Given the following thermochemical equations,

NO(g) + (1/2) Cl2(g) --> NOCl(g) -37.78 kJ (per mol NOCl)
NO(g) + (1/2) O2(g) --> NO2(g) -56.53 kJ (per mol NO2)
2 NO2(g) --> N2O4(g) -58.03 kJ (per mol N2O4)
what is the standard enthalpy change for the reaction below?
N2O4(g) + Cl2(g) --> 2 NOCl(g) + O2(g)
Give your answer in kJ (per mol N2O4), accurate to two decimal places.

To determine the standard enthalpy change for the reaction N2O4(g) + Cl2(g) --> 2 NOCl(g) + O2(g), we can use Hess's Law.

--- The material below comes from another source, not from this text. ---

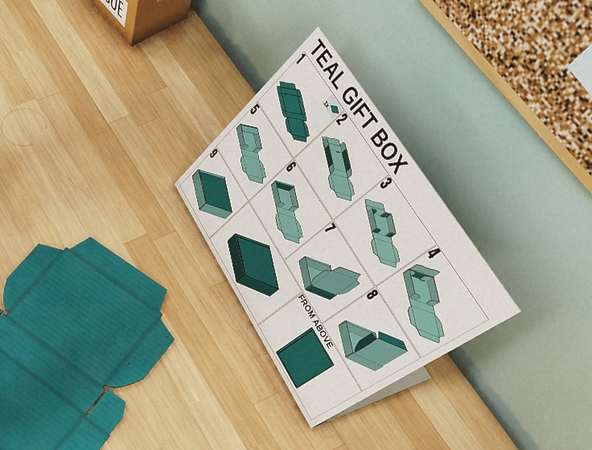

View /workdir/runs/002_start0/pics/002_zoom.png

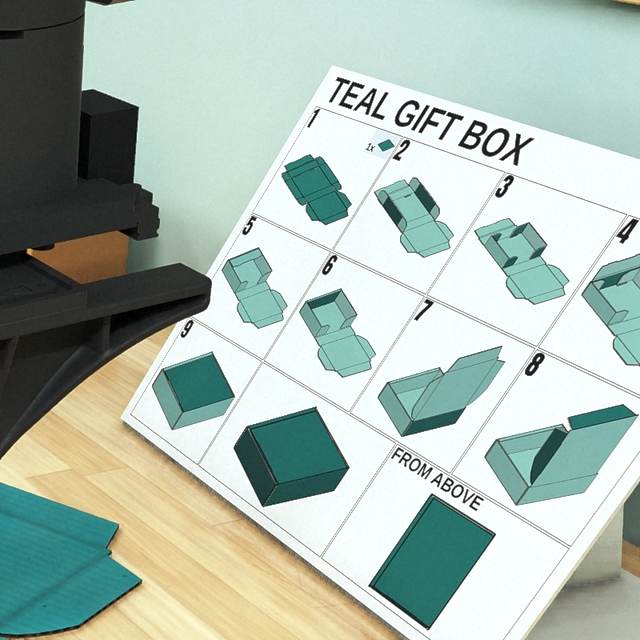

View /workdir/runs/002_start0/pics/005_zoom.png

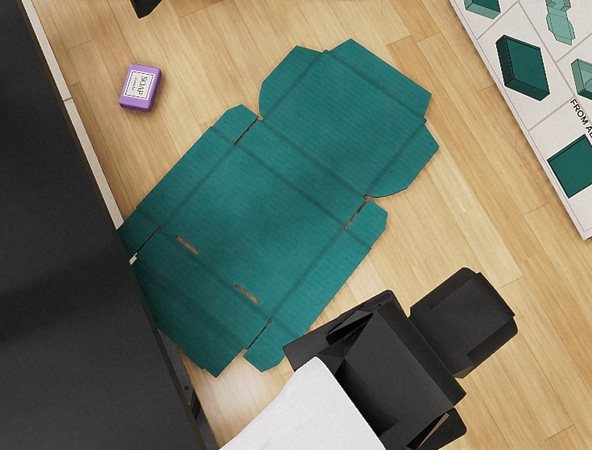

We need to rearrange the given thermochemical equations and their corresponding enthalpy changes to obtain the desired reaction:

1. Reverse the third equation:
N2O4(g) --> 2 NO2(g) ΔH = +58.03 kJ/mol

2. Multiply the first equation by 2 and reverse it:
2 NOCl(g) --> 2 NO(g) + Cl2(g) ΔH = (+37.78 kJ/mol) x 2 = +75.56 kJ/mol

3. Reverse the second equation:
NO2(g) --> NO(g) + (1/2) O2(g) ΔH = +56.53 kJ/mol

Now, we add the modified equations together to obtain the desired reaction:

N2O4(g) + Cl2(g) --> 2 NOCl(g) + O2(g)

Adding the equations:

N2O4(g) + Cl2(g) + 2 NOCl(g) + O2(g) ΔH = (+58.03 kJ/mol) + (+75.56 kJ/mol) + (+56.53 kJ/mol)

Simplifying:

N2O4(g) + Cl2(g) + 2 NOCl(g) + O2(g) ΔH = +189.12 kJ/mol

Therefore, the standard enthalpy change for the reaction N2O4(g) + Cl2(g) --> 2 NOCl(g) + O2(g) is +189.12 kJ/mol, accurate to two decimal places.

To find the standard enthalpy change for the reaction N2O4(g) + Cl2(g) → 2NOCl(g) + O2(g), we need to use the given thermochemical equations and apply Hess's Law. Hess's Law states that if a reaction can be expressed as the sum of a series of other reactions, then the enthalpy change for the overall reaction is equal to the sum of the enthalpy changes of the individual reactions.

1. Reverse the first equation: NOCl(g) → NO(g) + (1/2) Cl2(g). Since the enthalpy change of this reaction is -37.78 kJ (per mol NOCl), the reversed reaction will have an enthalpy change of +37.78 kJ (per mol NOCl).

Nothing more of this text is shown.